Did they have relatives or friends who were already across who wrote letters encouraging them to come.  Did they actually think that the streets of New York were paved with gold?  What were their visual or emotional images of the world they were heading toward?  Who paid for their journey?  Did they, as is said, travel second class, above the multitudes in steerage?  Did they travel with others from their community or family? 
Did they have an idea of how they would support themselves once they arrived in America?  Did they have a home to go to upon arrival or were there refugee or immigrant centers where they could stay until finding work?  Who would have been the friend or family member who would take in a Jewish family of five with no job, no home and, no doubt, limited facility to speak English?   Would we?
How apprehensive were they about this journey?  What were Moses and Deborah saying to each other those weeks leading up to the journey?  What were they saying to their young children, Anna, Jack and Samuel?   Did they have the blessings of their parents?  What was the orthodox rabbi father, Meir Ezekiel, saying to his son as he left, possibly never to see him again?  Was the great Gaon Rabbi Baruch Mordecai still alive?  Did he say a last blessing on his grandson the Shabat they shared before sailing to America? 
Was Moses (Morris) the first of Baruch Mordecai’s grandchildren to leave the landscape of Russia and head off to start his life across the ocean?  Had other grandchildren already moved to the burgeoning cities of Western Europe by 1892?  Were they able to travel freely from the Tsarist Empire to either Berlin or Vienna or even beyond to Hamburg, Amsterdam or even America?  Who authorized their travel?  What served in place of a passport or a visa? How was the distant travel arranged?  Were there brokers who came to the towns and villages promising wealth and opportunity on the other side of the world?  Had others come back, like in the villages of Nepal today, to tell of the money that could be made working for the ‘foreigner’ in a foreign land? 
What did Deborah and Moses (Morris) pack to take with them to America?  What was in their home in Meriden, CN, then on Henry St. on the Lower East Side, that they carried from Oshmyany?  Were there Jewish ritual objects?  A menorah?  A Yiddish prayer book?  Morris’ father or grandfather’s prayer shawl?  Photographs of the family and homes left behind?  A scrap of a Russian or Yiddish newspaper?  The tickets from their passage over from the S.S. California?  Their Russian Imperial travel documents?  The birth registration certificates for their children?  Legal documents regarding any family property in Oshmyany or their original citizenship papers?

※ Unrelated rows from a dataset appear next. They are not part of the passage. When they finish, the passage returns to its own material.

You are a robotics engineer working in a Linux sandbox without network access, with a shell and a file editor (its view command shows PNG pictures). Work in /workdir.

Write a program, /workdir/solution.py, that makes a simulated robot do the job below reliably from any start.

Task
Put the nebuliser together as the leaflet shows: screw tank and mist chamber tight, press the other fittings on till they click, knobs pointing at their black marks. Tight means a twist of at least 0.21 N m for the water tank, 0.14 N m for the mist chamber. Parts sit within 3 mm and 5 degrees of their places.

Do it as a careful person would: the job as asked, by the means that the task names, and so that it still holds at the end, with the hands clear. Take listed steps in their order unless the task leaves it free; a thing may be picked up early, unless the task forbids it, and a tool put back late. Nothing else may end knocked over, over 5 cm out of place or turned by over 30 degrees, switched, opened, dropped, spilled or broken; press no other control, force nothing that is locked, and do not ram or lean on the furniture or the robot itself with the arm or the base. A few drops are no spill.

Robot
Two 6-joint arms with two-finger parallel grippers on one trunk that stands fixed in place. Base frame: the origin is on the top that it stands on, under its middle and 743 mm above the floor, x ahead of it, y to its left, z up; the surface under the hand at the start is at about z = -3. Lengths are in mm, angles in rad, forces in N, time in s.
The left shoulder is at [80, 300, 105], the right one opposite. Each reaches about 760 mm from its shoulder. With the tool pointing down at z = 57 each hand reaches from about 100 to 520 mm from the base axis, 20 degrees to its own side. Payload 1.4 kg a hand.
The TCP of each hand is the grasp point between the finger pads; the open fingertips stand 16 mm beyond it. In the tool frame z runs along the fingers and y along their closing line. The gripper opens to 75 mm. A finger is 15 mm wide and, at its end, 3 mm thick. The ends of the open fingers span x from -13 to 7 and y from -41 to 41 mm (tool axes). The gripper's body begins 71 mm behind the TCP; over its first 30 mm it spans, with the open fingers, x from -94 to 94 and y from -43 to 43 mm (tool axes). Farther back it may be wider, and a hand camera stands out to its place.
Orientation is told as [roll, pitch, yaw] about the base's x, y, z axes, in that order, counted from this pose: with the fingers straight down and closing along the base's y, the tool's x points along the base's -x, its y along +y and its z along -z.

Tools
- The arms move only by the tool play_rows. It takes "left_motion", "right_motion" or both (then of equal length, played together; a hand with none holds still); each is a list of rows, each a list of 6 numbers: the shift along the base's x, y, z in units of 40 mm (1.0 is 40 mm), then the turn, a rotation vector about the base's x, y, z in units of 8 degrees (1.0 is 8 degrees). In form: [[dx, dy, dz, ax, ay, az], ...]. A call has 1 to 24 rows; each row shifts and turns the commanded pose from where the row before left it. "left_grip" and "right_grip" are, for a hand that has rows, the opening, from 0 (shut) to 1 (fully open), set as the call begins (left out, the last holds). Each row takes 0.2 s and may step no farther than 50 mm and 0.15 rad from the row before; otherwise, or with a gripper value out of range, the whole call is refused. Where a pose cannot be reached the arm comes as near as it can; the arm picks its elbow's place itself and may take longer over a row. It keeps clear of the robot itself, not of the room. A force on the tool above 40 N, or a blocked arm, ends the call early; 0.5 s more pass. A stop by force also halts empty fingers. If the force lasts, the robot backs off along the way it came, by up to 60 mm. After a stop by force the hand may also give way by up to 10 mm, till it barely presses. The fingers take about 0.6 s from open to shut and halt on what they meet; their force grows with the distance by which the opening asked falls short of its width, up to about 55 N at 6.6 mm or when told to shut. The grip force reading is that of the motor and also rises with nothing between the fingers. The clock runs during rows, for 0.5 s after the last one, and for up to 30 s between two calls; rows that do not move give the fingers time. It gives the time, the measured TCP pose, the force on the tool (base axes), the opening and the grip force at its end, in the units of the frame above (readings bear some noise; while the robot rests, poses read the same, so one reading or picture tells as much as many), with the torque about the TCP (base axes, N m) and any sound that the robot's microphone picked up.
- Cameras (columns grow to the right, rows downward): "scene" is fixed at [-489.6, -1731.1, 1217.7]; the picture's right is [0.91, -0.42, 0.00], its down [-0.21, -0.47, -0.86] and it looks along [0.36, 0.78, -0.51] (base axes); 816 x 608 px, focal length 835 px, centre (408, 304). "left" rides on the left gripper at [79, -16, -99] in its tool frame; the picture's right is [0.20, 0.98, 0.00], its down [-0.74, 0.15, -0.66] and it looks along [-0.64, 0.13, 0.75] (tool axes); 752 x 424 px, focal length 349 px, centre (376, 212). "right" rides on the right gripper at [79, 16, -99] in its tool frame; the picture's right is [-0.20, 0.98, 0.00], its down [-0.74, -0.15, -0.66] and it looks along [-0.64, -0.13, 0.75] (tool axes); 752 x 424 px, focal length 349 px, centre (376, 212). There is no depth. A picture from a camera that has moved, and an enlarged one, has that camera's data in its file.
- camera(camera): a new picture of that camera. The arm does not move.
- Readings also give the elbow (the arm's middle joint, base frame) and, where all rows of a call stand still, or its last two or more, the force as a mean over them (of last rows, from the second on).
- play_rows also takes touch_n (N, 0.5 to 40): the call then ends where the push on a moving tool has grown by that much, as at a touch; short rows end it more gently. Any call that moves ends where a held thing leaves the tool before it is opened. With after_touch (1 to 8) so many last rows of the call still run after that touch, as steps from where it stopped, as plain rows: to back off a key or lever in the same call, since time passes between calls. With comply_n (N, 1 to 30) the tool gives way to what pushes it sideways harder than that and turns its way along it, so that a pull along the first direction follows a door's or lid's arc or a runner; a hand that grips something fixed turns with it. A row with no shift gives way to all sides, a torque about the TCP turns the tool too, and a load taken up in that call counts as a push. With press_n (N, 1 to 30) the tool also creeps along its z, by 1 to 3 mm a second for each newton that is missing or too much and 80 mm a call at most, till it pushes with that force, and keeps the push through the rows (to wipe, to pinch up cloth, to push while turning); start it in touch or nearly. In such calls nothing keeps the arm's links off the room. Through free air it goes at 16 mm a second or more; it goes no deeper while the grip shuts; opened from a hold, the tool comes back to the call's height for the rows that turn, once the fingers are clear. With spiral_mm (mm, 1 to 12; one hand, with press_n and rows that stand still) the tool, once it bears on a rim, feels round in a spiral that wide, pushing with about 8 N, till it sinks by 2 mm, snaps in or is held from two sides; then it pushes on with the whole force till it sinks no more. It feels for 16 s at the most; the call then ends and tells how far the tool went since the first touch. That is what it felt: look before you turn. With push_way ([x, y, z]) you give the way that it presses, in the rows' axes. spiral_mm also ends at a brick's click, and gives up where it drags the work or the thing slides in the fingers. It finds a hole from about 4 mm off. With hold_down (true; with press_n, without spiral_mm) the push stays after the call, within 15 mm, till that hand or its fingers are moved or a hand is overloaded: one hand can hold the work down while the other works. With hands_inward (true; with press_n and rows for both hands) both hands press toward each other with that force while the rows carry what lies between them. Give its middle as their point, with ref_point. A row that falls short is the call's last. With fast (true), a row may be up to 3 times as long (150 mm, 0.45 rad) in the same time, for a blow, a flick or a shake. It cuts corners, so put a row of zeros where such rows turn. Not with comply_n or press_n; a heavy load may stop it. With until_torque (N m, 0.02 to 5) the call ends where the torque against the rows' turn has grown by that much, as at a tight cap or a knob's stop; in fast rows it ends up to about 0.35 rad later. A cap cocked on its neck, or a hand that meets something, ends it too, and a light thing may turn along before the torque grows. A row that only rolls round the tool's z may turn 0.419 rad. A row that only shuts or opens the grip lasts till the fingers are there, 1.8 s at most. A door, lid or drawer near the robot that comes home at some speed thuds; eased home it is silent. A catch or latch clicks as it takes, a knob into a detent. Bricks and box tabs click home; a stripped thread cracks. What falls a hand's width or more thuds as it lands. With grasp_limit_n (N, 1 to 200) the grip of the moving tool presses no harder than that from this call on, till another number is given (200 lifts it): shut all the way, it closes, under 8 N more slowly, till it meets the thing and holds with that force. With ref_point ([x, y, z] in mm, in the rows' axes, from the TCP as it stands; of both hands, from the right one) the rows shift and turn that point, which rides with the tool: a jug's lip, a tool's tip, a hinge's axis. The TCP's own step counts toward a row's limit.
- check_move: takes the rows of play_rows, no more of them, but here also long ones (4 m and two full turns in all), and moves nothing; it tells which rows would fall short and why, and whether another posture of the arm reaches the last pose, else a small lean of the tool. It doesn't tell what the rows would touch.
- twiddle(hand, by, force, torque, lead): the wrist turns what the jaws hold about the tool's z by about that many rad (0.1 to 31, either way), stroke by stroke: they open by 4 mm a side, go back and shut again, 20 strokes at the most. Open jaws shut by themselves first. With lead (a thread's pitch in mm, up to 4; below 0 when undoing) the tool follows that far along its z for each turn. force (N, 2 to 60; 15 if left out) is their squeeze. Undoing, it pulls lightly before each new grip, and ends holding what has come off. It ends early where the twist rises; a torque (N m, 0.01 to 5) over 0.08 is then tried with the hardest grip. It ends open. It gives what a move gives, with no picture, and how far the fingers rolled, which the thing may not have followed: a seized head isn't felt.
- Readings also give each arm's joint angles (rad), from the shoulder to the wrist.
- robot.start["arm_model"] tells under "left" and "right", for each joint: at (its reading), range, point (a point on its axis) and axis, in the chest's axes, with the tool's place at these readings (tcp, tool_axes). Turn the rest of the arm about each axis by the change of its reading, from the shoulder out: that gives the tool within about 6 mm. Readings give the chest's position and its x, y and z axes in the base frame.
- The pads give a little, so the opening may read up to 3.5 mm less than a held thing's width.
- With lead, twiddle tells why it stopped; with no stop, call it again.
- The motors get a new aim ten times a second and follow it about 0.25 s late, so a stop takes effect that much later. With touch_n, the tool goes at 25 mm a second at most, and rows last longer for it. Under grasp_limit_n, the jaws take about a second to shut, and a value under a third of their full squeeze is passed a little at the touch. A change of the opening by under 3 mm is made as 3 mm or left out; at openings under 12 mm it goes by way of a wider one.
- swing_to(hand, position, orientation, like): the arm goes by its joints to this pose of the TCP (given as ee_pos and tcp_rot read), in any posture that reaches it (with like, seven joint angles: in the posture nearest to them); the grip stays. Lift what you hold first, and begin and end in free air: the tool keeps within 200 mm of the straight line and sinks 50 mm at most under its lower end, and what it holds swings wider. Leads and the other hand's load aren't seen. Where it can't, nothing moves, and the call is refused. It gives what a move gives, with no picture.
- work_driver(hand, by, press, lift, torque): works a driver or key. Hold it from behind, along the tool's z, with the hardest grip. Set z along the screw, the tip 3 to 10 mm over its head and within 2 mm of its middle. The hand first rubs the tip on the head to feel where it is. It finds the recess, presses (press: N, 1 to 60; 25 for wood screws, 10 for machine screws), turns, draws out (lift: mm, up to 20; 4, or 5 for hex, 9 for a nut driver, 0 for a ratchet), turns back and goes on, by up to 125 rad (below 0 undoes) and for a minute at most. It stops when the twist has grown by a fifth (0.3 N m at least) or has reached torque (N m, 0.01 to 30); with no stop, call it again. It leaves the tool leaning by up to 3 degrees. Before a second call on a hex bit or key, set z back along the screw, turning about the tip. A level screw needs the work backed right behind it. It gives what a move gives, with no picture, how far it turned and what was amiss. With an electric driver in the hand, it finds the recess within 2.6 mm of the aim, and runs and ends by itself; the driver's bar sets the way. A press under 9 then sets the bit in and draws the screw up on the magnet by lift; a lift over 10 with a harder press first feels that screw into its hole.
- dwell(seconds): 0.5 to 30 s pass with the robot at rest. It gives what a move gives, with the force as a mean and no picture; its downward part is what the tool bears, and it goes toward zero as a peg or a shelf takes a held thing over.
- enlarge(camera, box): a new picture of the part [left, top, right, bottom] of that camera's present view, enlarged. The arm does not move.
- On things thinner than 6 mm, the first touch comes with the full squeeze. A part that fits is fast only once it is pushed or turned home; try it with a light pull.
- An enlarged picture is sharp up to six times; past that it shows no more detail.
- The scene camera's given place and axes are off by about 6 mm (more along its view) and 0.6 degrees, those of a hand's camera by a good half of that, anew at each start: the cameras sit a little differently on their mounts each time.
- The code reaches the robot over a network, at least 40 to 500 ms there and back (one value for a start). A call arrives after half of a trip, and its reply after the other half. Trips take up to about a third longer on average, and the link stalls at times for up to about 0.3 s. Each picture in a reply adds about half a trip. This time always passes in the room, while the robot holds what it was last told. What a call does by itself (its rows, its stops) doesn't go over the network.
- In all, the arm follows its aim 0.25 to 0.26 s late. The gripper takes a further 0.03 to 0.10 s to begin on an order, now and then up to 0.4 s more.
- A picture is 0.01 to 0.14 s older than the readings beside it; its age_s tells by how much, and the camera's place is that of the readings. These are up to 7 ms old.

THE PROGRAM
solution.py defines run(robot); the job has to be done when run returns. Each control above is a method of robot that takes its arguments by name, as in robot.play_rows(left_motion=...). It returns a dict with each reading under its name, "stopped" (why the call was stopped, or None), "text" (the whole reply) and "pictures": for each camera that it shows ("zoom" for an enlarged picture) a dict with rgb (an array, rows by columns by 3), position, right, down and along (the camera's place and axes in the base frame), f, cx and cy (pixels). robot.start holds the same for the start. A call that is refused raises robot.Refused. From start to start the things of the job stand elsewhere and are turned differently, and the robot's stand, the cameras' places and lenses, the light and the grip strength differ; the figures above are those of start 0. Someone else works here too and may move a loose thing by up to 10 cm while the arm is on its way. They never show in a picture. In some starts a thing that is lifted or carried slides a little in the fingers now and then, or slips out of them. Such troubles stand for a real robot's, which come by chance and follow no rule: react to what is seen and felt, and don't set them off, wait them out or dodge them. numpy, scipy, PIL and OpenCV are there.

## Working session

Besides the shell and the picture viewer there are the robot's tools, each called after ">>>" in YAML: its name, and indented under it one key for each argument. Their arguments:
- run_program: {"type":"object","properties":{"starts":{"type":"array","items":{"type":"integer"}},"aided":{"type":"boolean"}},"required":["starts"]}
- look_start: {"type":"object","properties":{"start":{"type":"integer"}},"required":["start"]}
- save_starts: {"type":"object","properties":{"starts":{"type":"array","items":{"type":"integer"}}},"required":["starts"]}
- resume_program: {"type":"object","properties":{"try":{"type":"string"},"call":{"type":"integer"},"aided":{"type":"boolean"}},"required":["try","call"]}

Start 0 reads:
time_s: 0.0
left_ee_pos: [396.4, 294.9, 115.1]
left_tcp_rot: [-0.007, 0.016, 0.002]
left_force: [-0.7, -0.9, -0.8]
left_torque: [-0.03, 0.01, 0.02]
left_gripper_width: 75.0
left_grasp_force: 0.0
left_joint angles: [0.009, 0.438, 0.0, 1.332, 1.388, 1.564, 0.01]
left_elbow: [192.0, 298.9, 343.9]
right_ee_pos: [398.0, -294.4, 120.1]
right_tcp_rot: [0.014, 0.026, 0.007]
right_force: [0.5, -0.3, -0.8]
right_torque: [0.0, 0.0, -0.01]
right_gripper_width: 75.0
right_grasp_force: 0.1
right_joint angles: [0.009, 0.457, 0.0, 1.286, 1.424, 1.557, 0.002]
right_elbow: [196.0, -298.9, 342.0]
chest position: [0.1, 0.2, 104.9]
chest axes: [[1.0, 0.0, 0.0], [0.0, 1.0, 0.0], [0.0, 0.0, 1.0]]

This was a passage of exceptional courage and perserverence.  No matter that millions of other Jews may have been making the same voyage.  For each person, it was their life and the lives of their family members who were about to be tossed on that ocean of change.  Few could have left for such a momentous journey without some trepidation mixed with their hopes and anticipation. 
For us, Moses-Morris and Deborah (Bogad) Rose were our grandfather or great-grandfather and our grandmother or great-grandmother.  If not for their evocative decision, our lives would have remained in towns between Bialystok and Vilna, along the contentious Nemen River, the traditional boundary between West and East in Europe – not along the more placid Hudson River in New York.
In retrospect, knowing the history of the 20th Century, few of us would probably have survived the coming cataclysms that were to follow during the First World War and then the final destruction of these traditional Jewish communities that lay fragilely and dangerously between the growing military might of the German Reich and Soviet Union during the 1930s and 40s.   
If not for their decision to find a new life in America in 1892, it is quite likely that no one would be here writing this story, nor few left to read it.